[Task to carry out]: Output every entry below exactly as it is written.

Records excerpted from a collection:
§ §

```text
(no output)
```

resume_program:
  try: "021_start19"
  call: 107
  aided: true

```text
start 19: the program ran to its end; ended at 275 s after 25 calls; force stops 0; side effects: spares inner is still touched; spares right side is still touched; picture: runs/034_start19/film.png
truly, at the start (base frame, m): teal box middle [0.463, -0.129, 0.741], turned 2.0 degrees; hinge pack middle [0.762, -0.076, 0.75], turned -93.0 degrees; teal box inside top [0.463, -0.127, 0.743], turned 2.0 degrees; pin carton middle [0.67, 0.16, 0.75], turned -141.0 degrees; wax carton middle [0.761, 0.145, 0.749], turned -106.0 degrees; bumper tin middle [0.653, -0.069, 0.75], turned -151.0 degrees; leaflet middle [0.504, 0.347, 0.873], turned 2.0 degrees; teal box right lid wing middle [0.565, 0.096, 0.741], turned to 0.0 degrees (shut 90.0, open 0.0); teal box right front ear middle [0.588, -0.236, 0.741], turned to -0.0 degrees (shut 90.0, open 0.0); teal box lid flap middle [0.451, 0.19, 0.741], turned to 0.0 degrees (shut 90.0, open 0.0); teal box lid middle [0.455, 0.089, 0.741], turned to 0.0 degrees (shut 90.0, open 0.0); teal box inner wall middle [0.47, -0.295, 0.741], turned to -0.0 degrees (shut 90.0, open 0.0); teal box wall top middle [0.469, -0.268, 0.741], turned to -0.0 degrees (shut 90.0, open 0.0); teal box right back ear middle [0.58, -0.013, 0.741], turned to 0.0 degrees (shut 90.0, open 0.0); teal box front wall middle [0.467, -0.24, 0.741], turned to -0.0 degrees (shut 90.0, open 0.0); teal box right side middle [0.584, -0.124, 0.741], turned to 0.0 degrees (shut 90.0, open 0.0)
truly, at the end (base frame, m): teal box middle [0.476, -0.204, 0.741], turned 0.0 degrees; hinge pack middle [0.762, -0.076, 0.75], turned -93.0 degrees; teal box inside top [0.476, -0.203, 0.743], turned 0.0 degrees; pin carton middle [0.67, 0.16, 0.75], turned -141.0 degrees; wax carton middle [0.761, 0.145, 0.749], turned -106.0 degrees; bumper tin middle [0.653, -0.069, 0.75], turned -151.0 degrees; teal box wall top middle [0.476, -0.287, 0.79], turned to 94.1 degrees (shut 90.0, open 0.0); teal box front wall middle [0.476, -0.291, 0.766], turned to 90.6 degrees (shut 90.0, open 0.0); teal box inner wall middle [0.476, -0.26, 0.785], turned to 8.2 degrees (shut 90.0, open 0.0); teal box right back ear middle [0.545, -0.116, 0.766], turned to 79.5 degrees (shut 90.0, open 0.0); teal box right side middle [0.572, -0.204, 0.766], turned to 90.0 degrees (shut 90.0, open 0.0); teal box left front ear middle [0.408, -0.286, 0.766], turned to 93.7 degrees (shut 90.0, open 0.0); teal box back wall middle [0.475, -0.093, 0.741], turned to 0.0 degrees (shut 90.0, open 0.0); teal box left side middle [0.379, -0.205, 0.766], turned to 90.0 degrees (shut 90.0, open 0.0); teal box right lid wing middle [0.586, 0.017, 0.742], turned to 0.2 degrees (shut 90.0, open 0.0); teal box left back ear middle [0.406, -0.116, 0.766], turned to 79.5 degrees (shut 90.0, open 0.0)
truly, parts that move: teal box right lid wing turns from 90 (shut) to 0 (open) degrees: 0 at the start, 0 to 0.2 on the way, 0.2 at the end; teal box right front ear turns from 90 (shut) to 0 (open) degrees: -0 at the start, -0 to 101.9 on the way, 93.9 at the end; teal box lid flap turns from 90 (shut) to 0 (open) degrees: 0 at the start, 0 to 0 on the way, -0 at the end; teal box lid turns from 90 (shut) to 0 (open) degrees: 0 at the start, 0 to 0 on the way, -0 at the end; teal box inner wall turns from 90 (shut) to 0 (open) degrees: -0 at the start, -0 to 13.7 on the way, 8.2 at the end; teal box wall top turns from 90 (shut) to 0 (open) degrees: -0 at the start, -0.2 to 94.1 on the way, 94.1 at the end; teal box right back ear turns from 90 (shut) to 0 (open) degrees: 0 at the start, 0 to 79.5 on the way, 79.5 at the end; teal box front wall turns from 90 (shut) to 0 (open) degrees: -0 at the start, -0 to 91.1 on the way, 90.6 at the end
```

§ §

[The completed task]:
```text
(no output)
```

resume_program:
  try: "021_start19"
  call: 107
  aided: true

```text
start 19: the program ran to its end; ended at 275 s after 25 calls; force stops 0; side effects: spares inner is still touched; spares right side is still touched; picture: runs/034_start19/film.png
truly, at the start (base frame, m): teal box middle [0.463, -0.129, 0.741], turned 2.0 degrees; hinge pack middle [0.762, -0.076, 0.75], turned -93.0 degrees; teal box inside top [0.463, -0.127, 0.743], turned 2.0 degrees; pin carton middle [0.67, 0.16, 0.75], turned -141.0 degrees; wax carton middle [0.761, 0.145, 0.749], turned -106.0 degrees; bumper tin middle [0.653, -0.069, 0.75], turned -151.0 degrees; leaflet middle [0.504, 0.347, 0.873], turned 2.0 degrees; teal box right lid wing middle [0.565, 0.096, 0.741], turned to 0.0 degrees (shut 90.0, open 0.0); teal box right front ear middle [0.588, -0.236, 0.741], turned to -0.0 degrees (shut 90.0, open 0.0); teal box lid flap middle [0.451, 0.19, 0.741], turned to 0.0 degrees (shut 90.0, open 0.0); teal box lid middle [0.455, 0.089, 0.741], turned to 0.0 degrees (shut 90.0, open 0.0); teal box inner wall middle [0.47, -0.295, 0.741], turned to -0.0 degrees (shut 90.0, open 0.0); teal box wall top middle [0.469, -0.268, 0.741], turned to -0.0 degrees (shut 90.0, open 0.0); teal box right back ear middle [0.58, -0.013, 0.741], turned to 0.0 degrees (shut 90.0, open 0.0); teal box front wall middle [0.467, -0.24, 0.741], turned to -0.0 degrees (shut 90.0, open 0.0); teal box right side middle [0.584, -0.124, 0.741], turned to 0.0 degrees (shut 90.0, open 0.0)
truly, at the end (base frame, m): teal box middle [0.476, -0.204, 0.741], turned 0.0 degrees; hinge pack middle [0.762, -0.076, 0.75], turned -93.0 degrees; teal box inside top [0.476, -0.203, 0.743], turned 0.0 degrees; pin carton middle [0.67, 0.16, 0.75], turned -141.0 degrees; wax carton middle [0.761, 0.145, 0.749], turned -106.0 degrees; bumper tin middle [0.653, -0.069, 0.75], turned -151.0 degrees; teal box wall top middle [0.476, -0.287, 0.79], turned to 94.1 degrees (shut 90.0, open 0.0); teal box front wall middle [0.476, -0.291, 0.766], turned to 90.6 degrees (shut 90.0, open 0.0); teal box inner wall middle [0.476, -0.26, 0.785], turned to 8.2 degrees (shut 90.0, open 0.0); teal box right back ear middle [0.545, -0.116, 0.766], turned to 79.5 degrees (shut 90.0, open 0.0); teal box right side middle [0.572, -0.204, 0.766], turned to 90.0 degrees (shut 90.0, open 0.0); teal box left front ear middle [0.408, -0.286, 0.766], turned to 93.7 degrees (shut 90.0, open 0.0); teal box back wall middle [0.475, -0.093, 0.741], turned to 0.0 degrees (shut 90.0, open 0.0); teal box left side middle [0.379, -0.205, 0.766], turned to 90.0 degrees (shut 90.0, open 0.0); teal box right lid wing middle [0.586, 0.017, 0.742], turned to 0.2 degrees (shut 90.0, open 0.0); teal box left back ear middle [0.406, -0.116, 0.766], turned to 79.5 degrees (shut 90.0, open 0.0)
truly, parts that move: teal box right lid wing turns from 90 (shut) to 0 (open) degrees: 0 at the start, 0 to 0.2 on the way, 0.2 at the end; teal box right front ear turns from 90 (shut) to 0 (open) degrees: -0 at the start, -0 to 101.9 on the way, 93.9 at the end; teal box lid flap turns from 90 (shut) to 0 (open) degrees: 0 at the start, 0 to 0 on the way, -0 at the end; teal box lid turns from 90 (shut) to 0 (open) degrees: 0 at the start, 0 to 0 on the way, -0 at the end; teal box inner wall turns from 90 (shut) to 0 (open) degrees: -0 at the start, -0 to 13.7 on the way, 8.2 at the end; teal box wall top turns from 90 (shut) to 0 (open) degrees: -0 at the start, -0.2 to 94.1 on the way, 94.1 at the end; teal box right back ear turns from 90 (shut) to 0 (open) degrees: 0 at the start, 0 to 79.5 on the way, 79.5 at the end; teal box front wall turns from 90 (shut) to 0 (open) degrees: -0 at the start, -0 to 91.1 on the way, 90.6 at the end
```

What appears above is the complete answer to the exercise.